PHIUS Measures Its Approach to Spray Foam

Responding to feedback from the building community over its proposal to disallow use of SPF using hydrofluorocarbon blowing agents, PHIUS has deferred to its recently formed technical committee for guidance

Most types of closed-cell spray polyurethane foam use blowing agents with a high global warming potential.

On December 12, GBA posted an item about a Passive House Institute U.S. proposal to disallow use of spray polyurethane foam (SPF) insulation using hydrofluorocarbon (HFC) blowing agents with a high global warming potential. PHIUS also was considering extending the stricture to other petroleum-based insulation materials whose embodied energy is linked to greenhouse gas emissions.

The proposals generated a number of responses from the building community that prompted PHIUS to present the issue to the organization’s recently formed technical committee, whose members include Passivhaus consultants and other building-science experts.

“It’s clear, though, that lots of folks in the Northwest community and elsewhere feel strongly about this issue,” PHIUS Executive Director Katrin Klingenberg wrote in a December 14 note to members of the “Passive House Northwest” Google Group. “Therefore, PHIUS will refer the spray foam/blowing agent matter for consideration to our Technical Committee, which comprises practicing Certified Passive House Consultants and building science experts from around the United States, including Graham Wright, whom many of you know. (The original determination was made before the Tech Committee was launched.) Whatever the Committee decides is fine. We are confident that we will move away from the blowing agent in question in the near future regardless.”

Weighing GWP vs. benefits

The technical committee is still formulating guidelines on insulation material that use HFC blowing agents. In the meantime, Klingenberg, in an email to GBA, said that PHIUS “will continue to assess the CO2 impact on a case-by-case basis until we have a final, more detailed determination and report from the tech committee.”

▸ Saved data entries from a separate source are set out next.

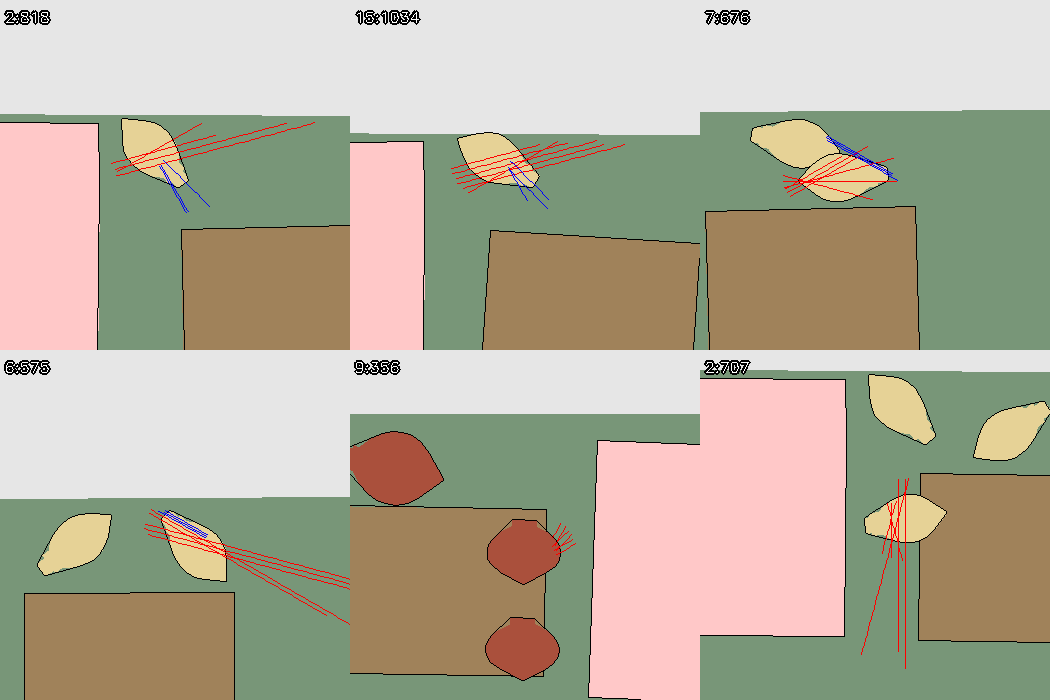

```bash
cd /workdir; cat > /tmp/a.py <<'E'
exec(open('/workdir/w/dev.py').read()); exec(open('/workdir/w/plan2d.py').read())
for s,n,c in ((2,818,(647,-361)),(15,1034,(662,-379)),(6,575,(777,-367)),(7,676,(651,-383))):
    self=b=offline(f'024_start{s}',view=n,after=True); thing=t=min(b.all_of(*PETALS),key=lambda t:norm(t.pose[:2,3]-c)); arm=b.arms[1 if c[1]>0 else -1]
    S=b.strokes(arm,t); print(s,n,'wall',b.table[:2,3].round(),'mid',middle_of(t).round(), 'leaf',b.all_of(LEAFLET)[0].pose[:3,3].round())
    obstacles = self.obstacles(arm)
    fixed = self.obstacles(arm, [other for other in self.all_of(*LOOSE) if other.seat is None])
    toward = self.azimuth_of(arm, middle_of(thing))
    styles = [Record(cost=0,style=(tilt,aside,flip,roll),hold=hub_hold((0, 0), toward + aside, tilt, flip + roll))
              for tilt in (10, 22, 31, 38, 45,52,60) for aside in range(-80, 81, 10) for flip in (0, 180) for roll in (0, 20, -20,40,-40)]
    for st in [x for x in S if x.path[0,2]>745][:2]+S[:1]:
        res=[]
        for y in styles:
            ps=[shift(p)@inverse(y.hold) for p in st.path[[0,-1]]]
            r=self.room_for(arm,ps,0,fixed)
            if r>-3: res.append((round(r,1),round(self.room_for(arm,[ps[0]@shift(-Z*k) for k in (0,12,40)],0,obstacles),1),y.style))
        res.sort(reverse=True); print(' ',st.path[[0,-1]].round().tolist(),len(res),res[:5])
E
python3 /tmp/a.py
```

She also pointed out that a GBA article posted two years ago by Alex Wilson, executive editor of BuildingGreen, LLC, offers solid background, relevant to PHIUS concerns, on the global warming potential of HFCs in blowing agents for both spray foam and certain types of rigid foam (such as extruded polystyrene), and the relative energy-saving benefits of those types of insulation.

This page on the Environmental Protection Agency website lists the GWP of a variety of HFCs, some of which are used as blowing agents, some as fire suppressants and propellants, and some in refrigerant blends.

2 Comments

  1. Ku44ax8xqh | | #1

    Spray Foam Insulation
    This is a good start, but Spray Foam Insulation also needs more research on its long term off gassing and the dangers it may produce to the household occupants,especially children. Do you live in a Spray Foam home and have respiratory issues, sore throat or skin irritation, sore muscles, flu like symptoms, or headaches? Does it get worse in warm temperatures? Does your attic smell like fish or sweet pungent chemicals?
    Our new custom home did and test results from the lab behind GreenGuard Certification indicate it is dangerous to occupy. The manufacture denies the issue, meanwhile they are busy all over the US, trying to remove homes of its SPF. We are in touch with over 30 other families unable to live in their homes because of the Spray Foam Insulation. Did we just get unlucky with the application or is SPF not inert like the industry claims it is?

  2. user-939142 | | #2

    you got unlucky
    it is like fire

    wonderful to cook with, beautiful to look at in a candle, warm to feel in a fireplace.... lots of benefits; but don't use it correctly, and it is disaster

    everything has risk, and nearly everything in your home is or contains chemical(s) including the fire retardant soaked keyboard you are typing on.